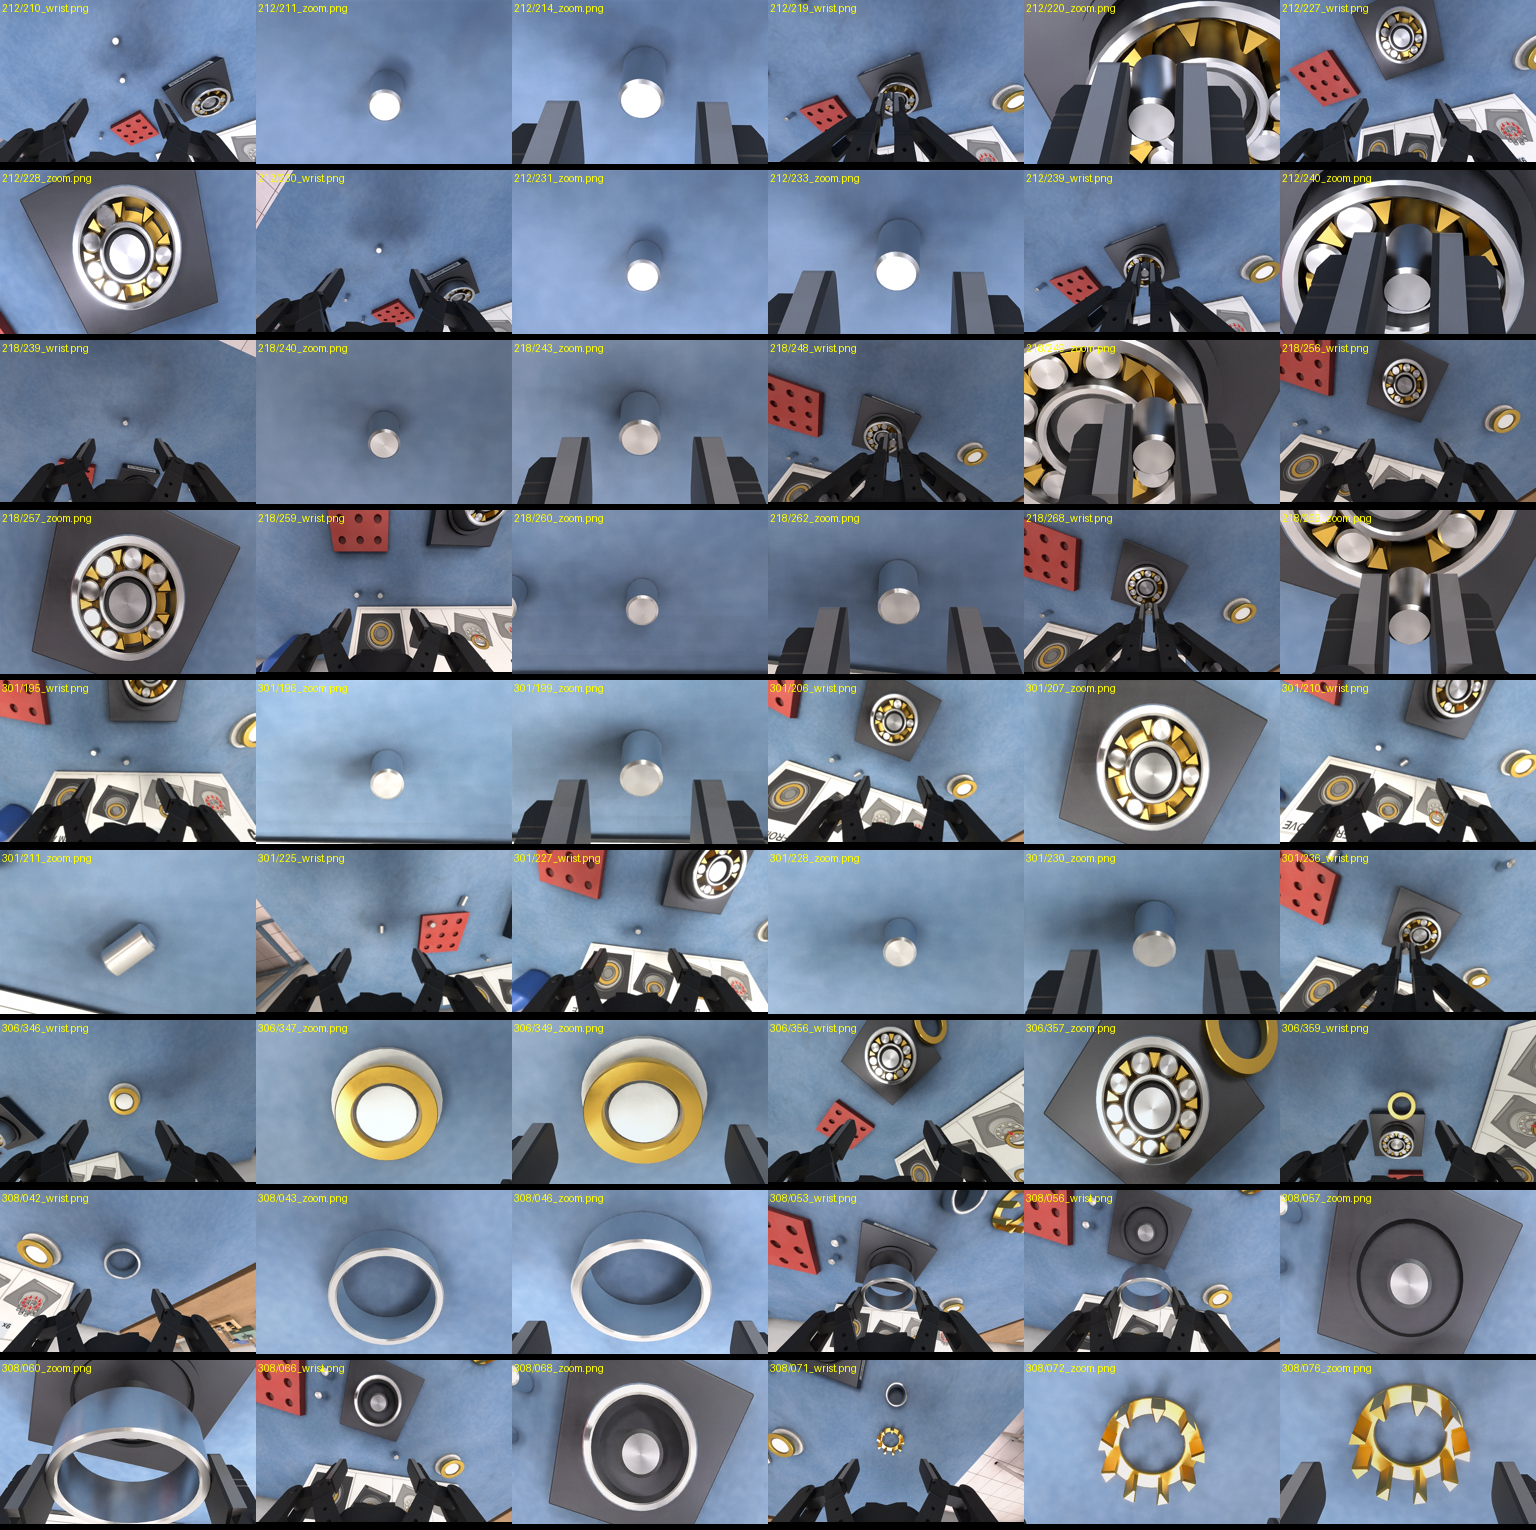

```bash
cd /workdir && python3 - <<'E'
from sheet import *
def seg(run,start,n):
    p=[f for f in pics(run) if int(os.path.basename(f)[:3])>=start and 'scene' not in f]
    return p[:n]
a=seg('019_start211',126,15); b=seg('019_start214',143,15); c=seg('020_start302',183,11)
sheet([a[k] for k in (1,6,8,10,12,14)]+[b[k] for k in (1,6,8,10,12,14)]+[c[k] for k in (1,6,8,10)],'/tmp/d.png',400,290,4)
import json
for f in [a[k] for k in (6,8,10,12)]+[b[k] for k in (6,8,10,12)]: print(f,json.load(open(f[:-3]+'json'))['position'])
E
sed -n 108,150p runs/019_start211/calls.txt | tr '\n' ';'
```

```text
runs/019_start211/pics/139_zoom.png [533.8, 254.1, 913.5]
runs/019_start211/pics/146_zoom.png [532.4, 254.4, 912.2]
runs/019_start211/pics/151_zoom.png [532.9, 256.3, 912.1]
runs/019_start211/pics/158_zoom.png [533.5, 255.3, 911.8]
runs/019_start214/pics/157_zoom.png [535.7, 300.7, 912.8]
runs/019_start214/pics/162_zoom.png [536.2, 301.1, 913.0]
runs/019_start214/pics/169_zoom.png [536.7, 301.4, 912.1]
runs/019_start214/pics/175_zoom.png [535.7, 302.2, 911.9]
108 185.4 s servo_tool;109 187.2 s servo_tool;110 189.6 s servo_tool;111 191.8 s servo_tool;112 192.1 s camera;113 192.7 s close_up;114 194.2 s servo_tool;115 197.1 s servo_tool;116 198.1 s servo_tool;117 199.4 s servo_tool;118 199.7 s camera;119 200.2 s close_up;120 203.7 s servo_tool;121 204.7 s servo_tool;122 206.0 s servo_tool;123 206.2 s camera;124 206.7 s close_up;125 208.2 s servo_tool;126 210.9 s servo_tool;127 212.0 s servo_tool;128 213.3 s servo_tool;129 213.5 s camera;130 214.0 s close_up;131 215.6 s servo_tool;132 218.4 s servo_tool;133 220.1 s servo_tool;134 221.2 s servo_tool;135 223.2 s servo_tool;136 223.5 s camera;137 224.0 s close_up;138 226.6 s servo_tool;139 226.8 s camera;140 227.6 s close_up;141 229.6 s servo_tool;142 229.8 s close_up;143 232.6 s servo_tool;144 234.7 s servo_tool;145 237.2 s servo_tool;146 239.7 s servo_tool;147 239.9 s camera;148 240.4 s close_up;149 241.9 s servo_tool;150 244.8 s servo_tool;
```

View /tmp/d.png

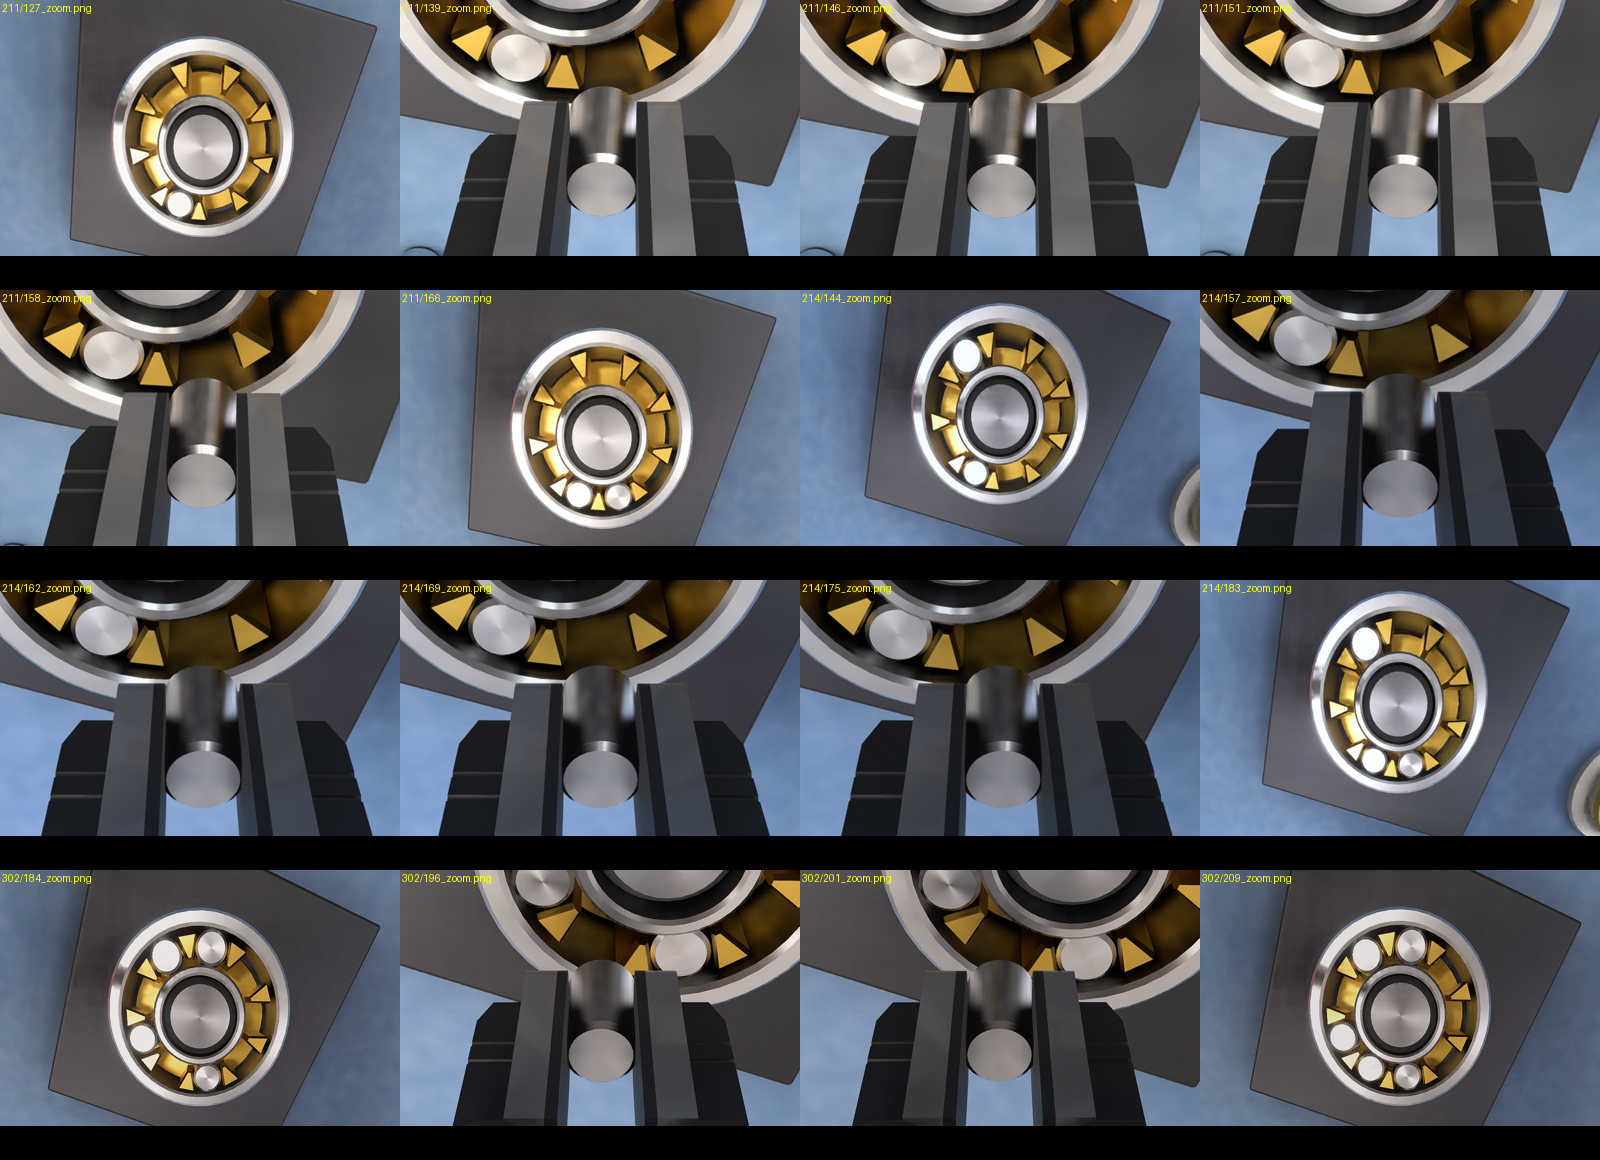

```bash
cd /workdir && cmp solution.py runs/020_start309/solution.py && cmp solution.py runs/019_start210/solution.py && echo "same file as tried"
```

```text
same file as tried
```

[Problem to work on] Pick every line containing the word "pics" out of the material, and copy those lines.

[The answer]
    p=[f for f in pics(run) if int(os.path.basename(f)[:3])>=start and 'scene' not in f]
runs/019_start211/pics/139_zoom.png [533.8, 254.1, 913.5]
runs/019_start211/pics/146_zoom.png [532.4, 254.4, 912.2]
runs/019_start211/pics/151_zoom.png [532.9, 256.3, 912.1]
runs/019_start211/pics/158_zoom.png [533.5, 255.3, 911.8]
runs/019_start214/pics/157_zoom.png [535.7, 300.7, 912.8]
runs/019_start214/pics/162_zoom.png [536.2, 301.1, 913.0]
runs/019_start214/pics/169_zoom.png [536.7, 301.4, 912.1]
runs/019_start214/pics/175_zoom.png [535.7, 302.2, 911.9]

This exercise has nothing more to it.